Sitting on my kitchen floor at 4am

I’m sitting on the kitchen floor, my back against the cupboard. A lemsip is sitting within reach, spilled water dripping from the counter tapping onto the dark linoleum. I pull my legs up by hand to lean on my now useless knees. I reach to take the lemsip off the counter, check the time. 4am. Rain begins outside tumbling through the leaves of sleeping trees. I take a sip. How did it come to this.

MS, at the core, is a demyelinating disease. The insulation that preserves the electrical signals that form the heart of every deliberate, and many automatic, actions the body takes is damaged. But nerves find a way to communicate even with such damage to the myelin sheath. They create new sodium channels to better communicate the electrical signal and to even communicate chemically where that signal otherwise fails. But these sodium channels also leach potassium ions, and when they leach too many the delicate balance of the nerve is thrown off and it can’t polarise ready to send received signals at all.

There are two things that cause potassium ions to leach out. The first is use. Trains of impulses that push the sodium channels to open more frequently leaches these precious ions. So while a person with MS might be able to walk for the first mile, the cost is the potassium ions and the consequence is the inability to use those nerves for a while after, until rest restores balance to the nerve.

The second is heat.
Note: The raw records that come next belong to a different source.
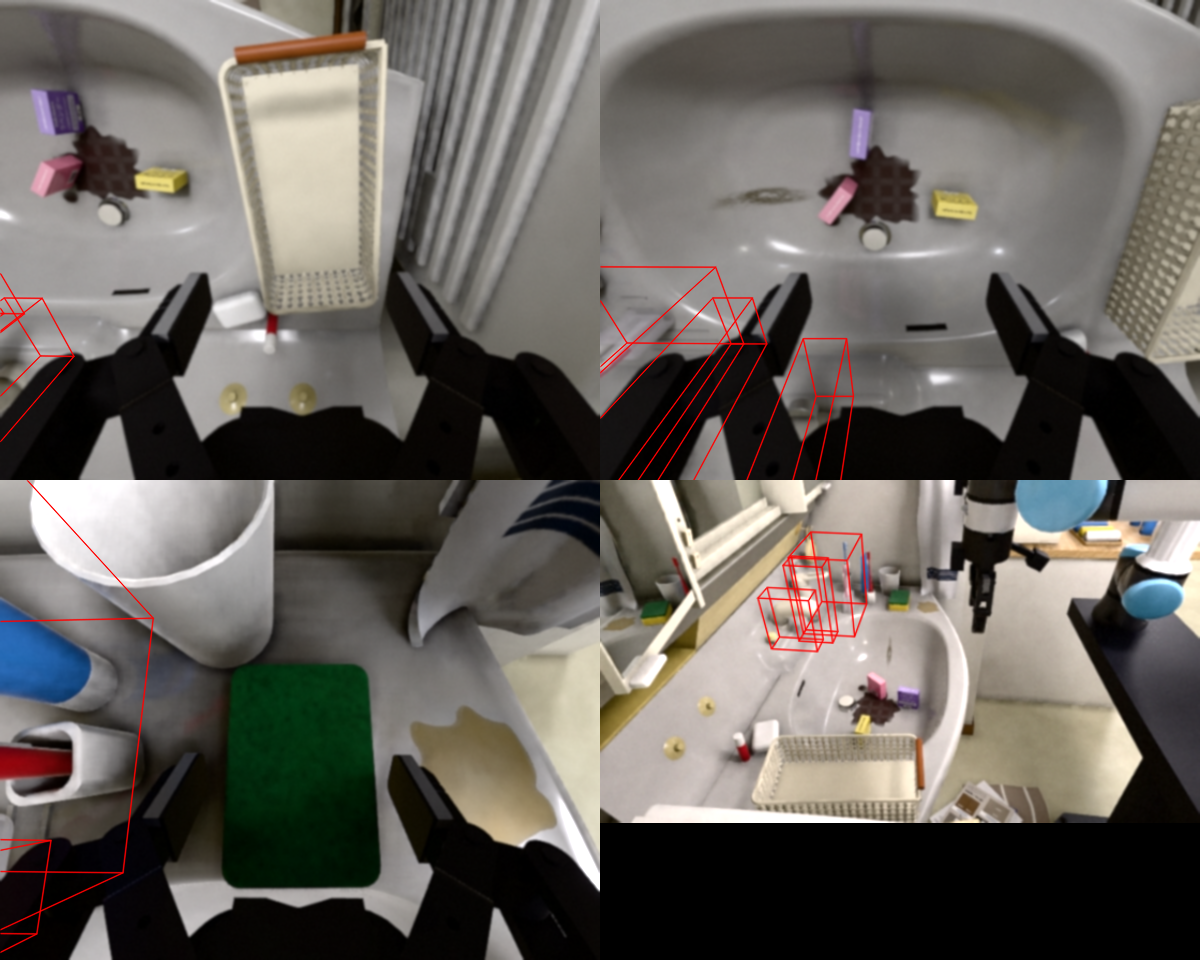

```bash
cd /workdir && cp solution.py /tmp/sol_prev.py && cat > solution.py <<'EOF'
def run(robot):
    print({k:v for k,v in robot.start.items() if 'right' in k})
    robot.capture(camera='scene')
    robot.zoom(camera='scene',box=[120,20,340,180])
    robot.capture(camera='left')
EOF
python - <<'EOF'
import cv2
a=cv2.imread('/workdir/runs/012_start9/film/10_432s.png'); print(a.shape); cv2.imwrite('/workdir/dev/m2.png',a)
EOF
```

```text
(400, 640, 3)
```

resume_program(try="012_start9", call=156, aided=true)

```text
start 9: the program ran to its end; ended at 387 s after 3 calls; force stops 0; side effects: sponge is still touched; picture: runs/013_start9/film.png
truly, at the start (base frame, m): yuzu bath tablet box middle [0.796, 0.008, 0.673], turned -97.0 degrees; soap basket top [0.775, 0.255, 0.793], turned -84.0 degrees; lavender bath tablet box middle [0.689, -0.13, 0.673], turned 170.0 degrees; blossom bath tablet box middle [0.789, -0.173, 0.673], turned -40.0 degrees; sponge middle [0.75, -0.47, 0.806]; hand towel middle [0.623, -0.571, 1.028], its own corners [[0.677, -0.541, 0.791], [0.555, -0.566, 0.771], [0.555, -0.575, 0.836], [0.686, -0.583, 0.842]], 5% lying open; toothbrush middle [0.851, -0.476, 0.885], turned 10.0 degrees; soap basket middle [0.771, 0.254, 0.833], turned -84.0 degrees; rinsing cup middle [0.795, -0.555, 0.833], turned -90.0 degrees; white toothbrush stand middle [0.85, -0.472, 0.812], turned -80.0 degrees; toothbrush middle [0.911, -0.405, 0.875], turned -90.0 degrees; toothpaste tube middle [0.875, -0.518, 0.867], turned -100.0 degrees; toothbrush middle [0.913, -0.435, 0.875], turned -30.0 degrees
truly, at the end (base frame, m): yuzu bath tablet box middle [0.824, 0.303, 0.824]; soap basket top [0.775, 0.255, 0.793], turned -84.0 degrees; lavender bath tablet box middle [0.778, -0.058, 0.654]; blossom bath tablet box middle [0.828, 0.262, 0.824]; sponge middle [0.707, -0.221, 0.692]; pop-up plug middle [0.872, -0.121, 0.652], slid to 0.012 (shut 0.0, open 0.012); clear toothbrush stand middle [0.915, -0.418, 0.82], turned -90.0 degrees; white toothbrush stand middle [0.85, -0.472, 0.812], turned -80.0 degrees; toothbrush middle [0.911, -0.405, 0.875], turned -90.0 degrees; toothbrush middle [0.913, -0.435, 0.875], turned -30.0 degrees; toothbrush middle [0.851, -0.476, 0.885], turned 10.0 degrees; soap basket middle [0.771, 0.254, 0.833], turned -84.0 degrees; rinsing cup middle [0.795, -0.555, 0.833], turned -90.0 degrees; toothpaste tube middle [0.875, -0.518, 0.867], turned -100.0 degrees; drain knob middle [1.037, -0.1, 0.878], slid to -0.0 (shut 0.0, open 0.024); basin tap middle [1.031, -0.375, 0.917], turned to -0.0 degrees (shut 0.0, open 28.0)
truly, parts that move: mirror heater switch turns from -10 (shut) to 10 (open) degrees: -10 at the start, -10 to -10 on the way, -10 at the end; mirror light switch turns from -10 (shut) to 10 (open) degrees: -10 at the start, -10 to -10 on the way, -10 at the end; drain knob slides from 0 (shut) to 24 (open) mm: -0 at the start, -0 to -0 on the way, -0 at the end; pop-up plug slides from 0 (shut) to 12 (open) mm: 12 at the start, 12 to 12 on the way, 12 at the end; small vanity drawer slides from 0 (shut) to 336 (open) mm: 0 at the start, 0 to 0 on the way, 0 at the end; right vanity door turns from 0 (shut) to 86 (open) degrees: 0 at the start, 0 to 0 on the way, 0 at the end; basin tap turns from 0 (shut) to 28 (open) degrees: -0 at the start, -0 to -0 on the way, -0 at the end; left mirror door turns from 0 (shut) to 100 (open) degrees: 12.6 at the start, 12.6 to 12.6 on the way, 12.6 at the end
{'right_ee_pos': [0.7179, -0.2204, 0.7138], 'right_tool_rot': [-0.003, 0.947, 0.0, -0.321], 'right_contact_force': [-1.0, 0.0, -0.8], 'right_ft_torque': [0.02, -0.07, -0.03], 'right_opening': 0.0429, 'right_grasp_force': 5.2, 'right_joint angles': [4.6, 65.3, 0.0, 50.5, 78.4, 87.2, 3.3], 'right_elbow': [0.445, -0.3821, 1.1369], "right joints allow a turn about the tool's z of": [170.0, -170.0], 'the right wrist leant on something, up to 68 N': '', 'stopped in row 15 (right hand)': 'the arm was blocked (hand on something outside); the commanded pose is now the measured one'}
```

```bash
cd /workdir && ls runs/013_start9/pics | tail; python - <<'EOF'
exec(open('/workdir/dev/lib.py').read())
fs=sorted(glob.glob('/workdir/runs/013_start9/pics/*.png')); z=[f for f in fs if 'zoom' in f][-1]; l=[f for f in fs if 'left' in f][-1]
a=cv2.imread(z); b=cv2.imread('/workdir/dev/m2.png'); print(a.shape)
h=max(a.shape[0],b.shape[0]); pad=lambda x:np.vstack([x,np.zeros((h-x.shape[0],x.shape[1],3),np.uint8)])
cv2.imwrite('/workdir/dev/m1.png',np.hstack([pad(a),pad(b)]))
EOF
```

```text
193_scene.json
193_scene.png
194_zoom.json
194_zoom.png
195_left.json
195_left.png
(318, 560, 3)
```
Increased body heat of as little as 0.5 degrees centigrade is enough to increase the fluidity of the cell membrane, to make the sodium channels open and close inefficiently, and to create opportunity to lose more potassium ions much faster. This is known as Uthoff’s phenomenon, and this is what has led me to my kitchen floor at 4am.

Despite my rigid infection management rules and methods, despite my ffp3 masks that I wear whenever in public in close quarters for any length of time, despite my hands being raw and itchy from over washing…

COVID-19 still found me.

On Saturday night I had a scratchy throat, and that progressed to a fever overnight. At 3am I awoke needing the toilet. I stood and found myself walking like a toddler new to the art. I stumbled through the corridor, found my way to the bathroom, and by the time I sat down I was already wet. My hands were number even than usual and I couldn’t manipulate the catheters, I blew through two missing their target and nearly dropped the third.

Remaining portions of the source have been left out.